Friday, May 23, 2014

Creating a Muddle: San Francisco Contemplates Hedge Funds

Creating a Muddle:  San Francisco Contemplates Hedge Funds

The Chief Investment Officer for the San Francisco City & County Employees' Retirement Systems, with $20 billion in assets, has proposed a new 15% allocation to hedge funds and a 12% allocation to alternative equity allocations.[1]  The allocation to alternative equity allocations would include a disparate collection of activist managers, country specialists, sector specialists and long-short managers, according to William Coker, San Francisco’s CIO.  In other words, it’s a broad classification of hedge funds that utilize equities in some capacity.  Even as the nation’s biggest public pension plan, CalPERS, scales back, the alternative bubble continues to inflate.

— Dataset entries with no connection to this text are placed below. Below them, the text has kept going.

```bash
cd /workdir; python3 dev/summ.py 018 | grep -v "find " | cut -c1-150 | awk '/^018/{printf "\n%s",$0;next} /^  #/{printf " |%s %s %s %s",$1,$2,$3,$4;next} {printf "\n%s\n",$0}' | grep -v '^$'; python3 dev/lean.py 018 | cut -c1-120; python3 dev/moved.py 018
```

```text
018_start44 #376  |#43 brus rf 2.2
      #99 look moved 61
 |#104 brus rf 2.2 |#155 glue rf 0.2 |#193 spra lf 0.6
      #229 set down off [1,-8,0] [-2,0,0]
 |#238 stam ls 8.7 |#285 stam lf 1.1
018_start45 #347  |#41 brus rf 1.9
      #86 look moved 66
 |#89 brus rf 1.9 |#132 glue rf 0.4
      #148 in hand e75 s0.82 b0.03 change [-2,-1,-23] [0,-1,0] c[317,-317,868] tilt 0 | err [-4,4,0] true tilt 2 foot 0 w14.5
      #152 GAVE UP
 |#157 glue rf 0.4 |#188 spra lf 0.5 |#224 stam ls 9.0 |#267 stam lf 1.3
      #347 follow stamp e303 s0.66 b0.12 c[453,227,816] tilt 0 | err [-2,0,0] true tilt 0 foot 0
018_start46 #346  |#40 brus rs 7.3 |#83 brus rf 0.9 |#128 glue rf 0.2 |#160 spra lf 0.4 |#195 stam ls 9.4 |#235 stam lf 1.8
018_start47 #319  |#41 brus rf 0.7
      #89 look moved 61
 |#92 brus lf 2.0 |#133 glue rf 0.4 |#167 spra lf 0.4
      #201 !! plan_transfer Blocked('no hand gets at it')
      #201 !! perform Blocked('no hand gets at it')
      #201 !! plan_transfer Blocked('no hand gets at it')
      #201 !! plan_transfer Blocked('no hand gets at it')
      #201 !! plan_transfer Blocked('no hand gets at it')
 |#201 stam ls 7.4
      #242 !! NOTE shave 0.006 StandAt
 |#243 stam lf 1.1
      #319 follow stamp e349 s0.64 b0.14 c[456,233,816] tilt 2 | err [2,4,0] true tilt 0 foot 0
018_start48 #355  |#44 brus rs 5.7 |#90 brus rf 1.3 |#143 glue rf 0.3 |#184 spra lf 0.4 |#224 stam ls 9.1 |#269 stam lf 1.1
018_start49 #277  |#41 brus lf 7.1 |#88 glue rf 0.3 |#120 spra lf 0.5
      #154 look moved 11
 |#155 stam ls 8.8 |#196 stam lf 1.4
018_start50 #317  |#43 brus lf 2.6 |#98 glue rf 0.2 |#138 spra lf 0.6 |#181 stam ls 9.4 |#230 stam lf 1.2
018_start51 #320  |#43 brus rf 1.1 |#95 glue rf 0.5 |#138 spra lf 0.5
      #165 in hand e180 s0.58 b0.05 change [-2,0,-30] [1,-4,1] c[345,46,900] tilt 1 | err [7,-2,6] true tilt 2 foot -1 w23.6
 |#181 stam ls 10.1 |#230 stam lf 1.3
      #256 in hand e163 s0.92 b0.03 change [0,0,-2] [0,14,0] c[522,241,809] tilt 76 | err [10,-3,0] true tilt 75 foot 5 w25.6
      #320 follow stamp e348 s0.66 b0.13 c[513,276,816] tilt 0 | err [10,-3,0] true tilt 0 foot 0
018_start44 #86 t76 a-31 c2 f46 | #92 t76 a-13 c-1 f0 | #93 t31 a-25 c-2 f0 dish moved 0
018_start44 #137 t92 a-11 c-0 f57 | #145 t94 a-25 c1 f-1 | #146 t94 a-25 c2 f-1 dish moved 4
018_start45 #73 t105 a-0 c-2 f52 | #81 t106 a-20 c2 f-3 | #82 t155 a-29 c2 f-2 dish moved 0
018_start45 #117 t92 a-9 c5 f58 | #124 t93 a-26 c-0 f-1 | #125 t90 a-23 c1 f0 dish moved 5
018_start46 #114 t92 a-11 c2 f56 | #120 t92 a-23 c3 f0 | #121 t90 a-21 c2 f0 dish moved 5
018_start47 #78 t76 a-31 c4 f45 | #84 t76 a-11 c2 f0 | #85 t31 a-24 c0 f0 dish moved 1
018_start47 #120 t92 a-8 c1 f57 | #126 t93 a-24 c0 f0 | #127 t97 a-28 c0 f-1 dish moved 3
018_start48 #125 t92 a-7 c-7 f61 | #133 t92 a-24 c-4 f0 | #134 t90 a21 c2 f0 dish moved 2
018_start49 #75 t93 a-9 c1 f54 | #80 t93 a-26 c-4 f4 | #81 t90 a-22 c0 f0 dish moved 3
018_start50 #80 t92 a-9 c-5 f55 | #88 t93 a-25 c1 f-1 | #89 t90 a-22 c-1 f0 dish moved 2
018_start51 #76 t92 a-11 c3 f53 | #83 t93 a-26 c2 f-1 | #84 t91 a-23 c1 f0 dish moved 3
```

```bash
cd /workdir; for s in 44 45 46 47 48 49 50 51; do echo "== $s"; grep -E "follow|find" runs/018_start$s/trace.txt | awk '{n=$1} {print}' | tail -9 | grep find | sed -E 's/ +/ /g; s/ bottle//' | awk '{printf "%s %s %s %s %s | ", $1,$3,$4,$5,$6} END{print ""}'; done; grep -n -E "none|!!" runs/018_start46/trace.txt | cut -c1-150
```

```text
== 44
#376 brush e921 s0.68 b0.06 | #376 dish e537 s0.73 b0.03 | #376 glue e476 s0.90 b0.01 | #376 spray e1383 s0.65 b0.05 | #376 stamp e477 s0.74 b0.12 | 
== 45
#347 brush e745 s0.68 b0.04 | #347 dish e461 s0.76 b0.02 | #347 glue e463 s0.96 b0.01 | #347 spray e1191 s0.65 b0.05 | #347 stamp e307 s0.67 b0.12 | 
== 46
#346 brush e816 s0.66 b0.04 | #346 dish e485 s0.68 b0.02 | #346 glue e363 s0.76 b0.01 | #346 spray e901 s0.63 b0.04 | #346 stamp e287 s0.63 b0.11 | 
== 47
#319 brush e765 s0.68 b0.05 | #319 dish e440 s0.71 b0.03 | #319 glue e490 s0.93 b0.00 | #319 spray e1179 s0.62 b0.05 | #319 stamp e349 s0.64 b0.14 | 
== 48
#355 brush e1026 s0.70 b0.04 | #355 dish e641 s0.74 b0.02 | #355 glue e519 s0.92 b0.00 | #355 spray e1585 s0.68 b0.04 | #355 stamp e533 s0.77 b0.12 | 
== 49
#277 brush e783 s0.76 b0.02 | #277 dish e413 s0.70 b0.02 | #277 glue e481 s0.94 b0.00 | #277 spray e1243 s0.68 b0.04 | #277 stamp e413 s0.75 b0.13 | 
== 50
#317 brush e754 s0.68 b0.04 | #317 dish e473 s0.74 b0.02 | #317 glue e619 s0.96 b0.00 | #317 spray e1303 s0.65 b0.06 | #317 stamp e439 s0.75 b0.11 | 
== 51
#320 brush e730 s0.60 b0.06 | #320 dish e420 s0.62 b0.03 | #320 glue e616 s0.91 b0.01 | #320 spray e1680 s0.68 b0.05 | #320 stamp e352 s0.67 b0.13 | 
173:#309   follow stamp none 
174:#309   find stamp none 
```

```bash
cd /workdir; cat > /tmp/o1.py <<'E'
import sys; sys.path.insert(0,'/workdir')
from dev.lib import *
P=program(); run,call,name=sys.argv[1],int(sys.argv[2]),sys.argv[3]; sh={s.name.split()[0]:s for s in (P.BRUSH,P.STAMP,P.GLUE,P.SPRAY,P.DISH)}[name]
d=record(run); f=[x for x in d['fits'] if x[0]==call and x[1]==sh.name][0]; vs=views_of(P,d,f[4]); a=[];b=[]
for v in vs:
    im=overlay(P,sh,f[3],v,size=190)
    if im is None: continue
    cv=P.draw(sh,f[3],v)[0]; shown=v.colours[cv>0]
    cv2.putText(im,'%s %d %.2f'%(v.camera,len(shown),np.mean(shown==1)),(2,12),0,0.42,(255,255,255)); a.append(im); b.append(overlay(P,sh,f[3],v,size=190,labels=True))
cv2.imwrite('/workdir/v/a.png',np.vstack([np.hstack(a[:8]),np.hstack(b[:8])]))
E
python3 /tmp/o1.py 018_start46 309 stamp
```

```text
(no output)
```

The foray into hedge funds will turn San Francisco’s asset allocation into a muddle.  Traditionally, there has been a clear distinction between equity (public stocks, private equity), debt, and real estate.  As I’ve written repeatedly, hedge funds aren’t an asset class.  Rather they are strategies that can encompass any or all of the traditional asset classes.  As a result, San Francisco isn’t going to have a very precise picture of the risks that it is taking.

Fortunately, some of San Francisco’s trustees are skeptical.  One even wrote Warren Buffet a letter, and Mr. Buffet counseled him to avoid hedge funds altogether.  Pensions & Investments reported a bit of Mr. Coker’s response to the trustees:

Mr. Coaker insisted that the pension fund would assemble a top-grade hedge fund staff and a top hedge fund consultant, and would do extensive due diligence to ensure that only top-grade hedge funds with strong return potential would be hired.

“We need to be very selective,” he said.

I hope that this wasn’t his best argument for making the changes to the allocation, because the rationale is laughable.  Who isn’t going to try to assemble a top-grade staff and top hedge fund consultant?  Who isn’t going to promise extensive due diligence?  Who wouldn’t want to hire top-grade hedge funds and insist on strong return potential?  As the umpteenth public fund to invest in hedge funds, there’s little hope of San Francisco meeting any of these thresholds.  Mr. Coaker can promise his trustees that he’ll be extremely selective, but it’s unlikely the better hedge fund managers will allow San Francisco the luxury of selectivity.

It’s hard to resist the lure of hedge funds.  I’m hoping San Francisco can.